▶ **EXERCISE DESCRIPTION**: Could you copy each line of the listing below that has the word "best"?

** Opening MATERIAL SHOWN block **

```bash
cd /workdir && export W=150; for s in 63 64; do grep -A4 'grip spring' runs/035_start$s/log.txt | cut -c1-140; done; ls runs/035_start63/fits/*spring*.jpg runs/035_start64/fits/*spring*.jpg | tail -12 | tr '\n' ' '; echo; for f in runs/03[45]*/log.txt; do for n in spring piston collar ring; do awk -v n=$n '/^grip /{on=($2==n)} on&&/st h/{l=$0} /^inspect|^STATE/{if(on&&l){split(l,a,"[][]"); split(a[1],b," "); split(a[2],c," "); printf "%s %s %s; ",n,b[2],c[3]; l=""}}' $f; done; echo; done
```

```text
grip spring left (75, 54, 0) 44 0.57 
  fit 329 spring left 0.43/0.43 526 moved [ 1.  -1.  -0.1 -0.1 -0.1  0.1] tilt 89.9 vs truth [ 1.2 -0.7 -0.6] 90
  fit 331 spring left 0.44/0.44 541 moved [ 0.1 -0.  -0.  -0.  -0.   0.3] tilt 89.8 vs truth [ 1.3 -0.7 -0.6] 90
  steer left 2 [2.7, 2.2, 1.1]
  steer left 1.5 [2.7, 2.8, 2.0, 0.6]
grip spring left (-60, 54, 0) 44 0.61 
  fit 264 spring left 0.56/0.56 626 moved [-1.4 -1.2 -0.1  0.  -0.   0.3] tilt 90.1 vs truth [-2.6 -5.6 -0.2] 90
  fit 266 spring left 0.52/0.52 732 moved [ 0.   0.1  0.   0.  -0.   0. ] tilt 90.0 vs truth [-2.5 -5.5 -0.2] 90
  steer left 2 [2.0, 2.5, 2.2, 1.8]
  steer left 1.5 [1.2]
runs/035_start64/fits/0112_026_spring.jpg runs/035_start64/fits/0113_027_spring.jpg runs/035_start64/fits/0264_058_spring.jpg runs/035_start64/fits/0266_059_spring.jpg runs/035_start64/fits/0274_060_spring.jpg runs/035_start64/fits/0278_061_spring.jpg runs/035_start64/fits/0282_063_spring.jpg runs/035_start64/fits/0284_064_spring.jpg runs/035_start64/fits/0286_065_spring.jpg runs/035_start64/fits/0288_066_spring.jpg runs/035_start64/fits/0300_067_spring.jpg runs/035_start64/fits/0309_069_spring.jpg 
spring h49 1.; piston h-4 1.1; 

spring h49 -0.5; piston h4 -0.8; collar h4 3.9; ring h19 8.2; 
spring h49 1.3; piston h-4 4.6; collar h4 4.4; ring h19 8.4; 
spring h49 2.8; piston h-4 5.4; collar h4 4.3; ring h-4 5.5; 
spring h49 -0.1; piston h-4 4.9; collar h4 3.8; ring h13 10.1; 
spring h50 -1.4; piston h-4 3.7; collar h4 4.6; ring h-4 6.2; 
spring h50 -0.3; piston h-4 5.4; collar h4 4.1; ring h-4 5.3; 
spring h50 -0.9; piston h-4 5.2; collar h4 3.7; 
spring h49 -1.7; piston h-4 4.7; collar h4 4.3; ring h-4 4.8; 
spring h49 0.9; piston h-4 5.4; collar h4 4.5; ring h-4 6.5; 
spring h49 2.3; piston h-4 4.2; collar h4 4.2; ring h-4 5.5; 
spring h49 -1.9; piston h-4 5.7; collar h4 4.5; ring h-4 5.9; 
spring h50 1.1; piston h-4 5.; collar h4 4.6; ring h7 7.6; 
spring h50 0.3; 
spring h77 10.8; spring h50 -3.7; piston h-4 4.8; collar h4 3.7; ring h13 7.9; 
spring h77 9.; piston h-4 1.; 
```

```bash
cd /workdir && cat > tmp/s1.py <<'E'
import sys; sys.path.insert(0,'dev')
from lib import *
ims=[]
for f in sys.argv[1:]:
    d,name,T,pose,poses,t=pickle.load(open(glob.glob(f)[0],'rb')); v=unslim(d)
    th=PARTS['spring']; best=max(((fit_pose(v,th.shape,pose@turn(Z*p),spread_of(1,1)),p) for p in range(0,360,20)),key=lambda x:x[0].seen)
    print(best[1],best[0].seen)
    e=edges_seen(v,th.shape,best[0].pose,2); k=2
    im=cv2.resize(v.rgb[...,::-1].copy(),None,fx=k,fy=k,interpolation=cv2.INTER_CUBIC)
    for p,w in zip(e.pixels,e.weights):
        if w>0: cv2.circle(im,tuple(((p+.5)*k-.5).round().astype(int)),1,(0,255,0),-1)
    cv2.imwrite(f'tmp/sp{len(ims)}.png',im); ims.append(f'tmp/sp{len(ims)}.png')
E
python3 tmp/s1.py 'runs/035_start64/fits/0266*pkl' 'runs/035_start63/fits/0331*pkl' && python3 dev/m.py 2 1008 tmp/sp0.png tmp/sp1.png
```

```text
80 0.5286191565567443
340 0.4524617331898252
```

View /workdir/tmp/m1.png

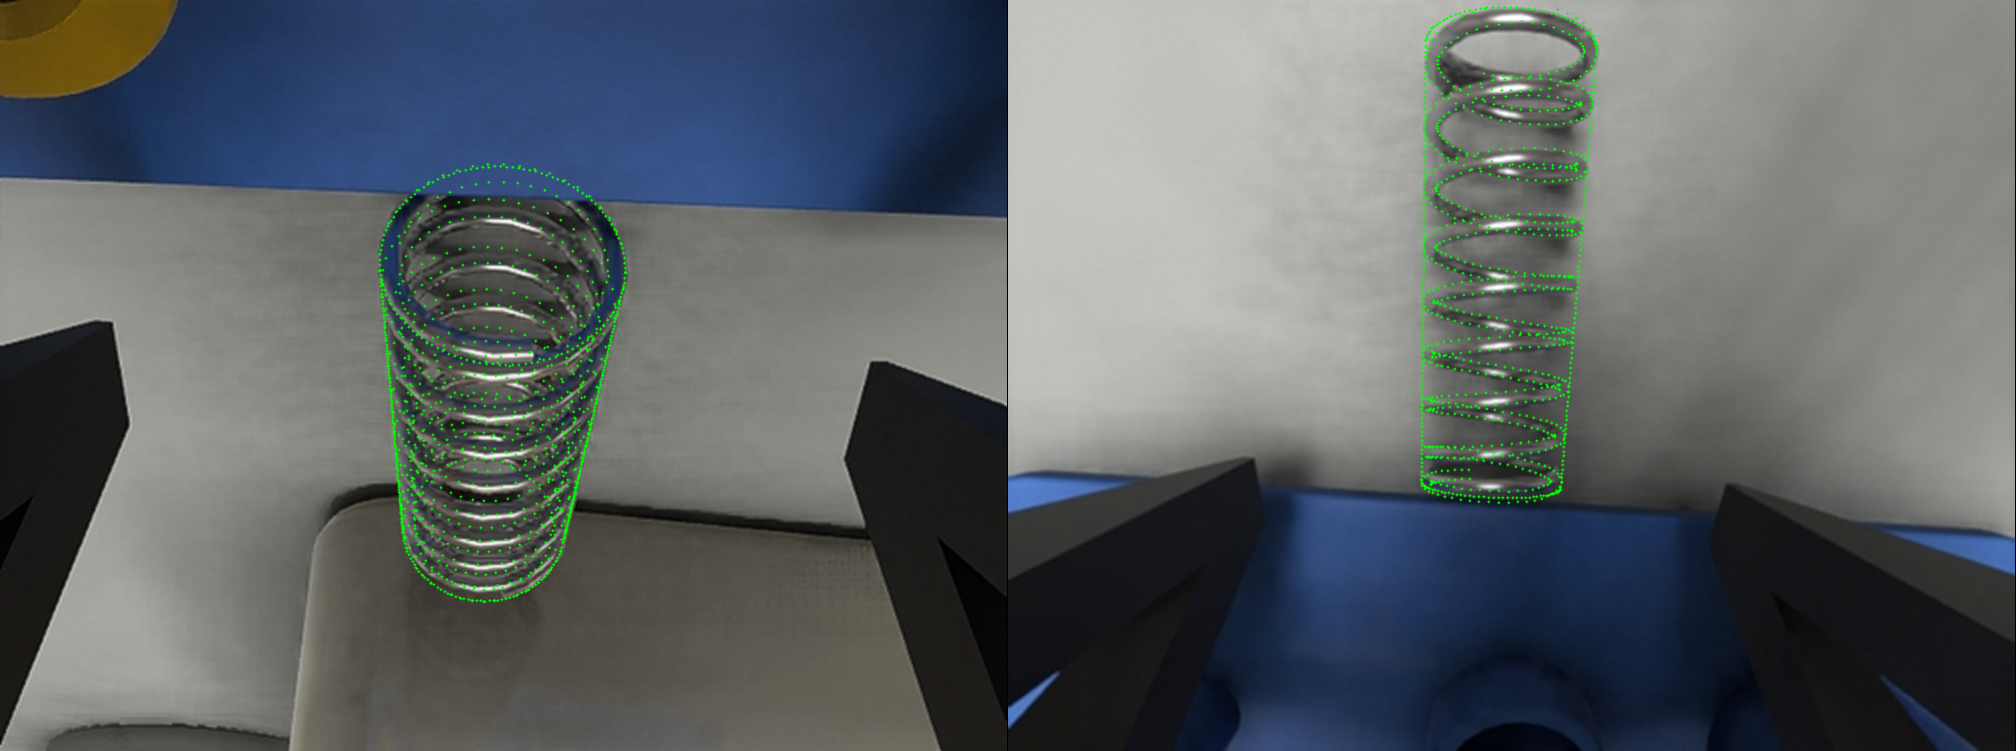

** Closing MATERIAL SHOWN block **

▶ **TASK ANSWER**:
    th=PARTS['spring']; best=max(((fit_pose(v,th.shape,pose@turn(Z*p),spread_of(1,1)),p) for p in range(0,360,20)),key=lambda x:x[0].seen)
    print(best[1],best[0].seen)
    e=edges_seen(v,th.shape,best[0].pose,2); k=2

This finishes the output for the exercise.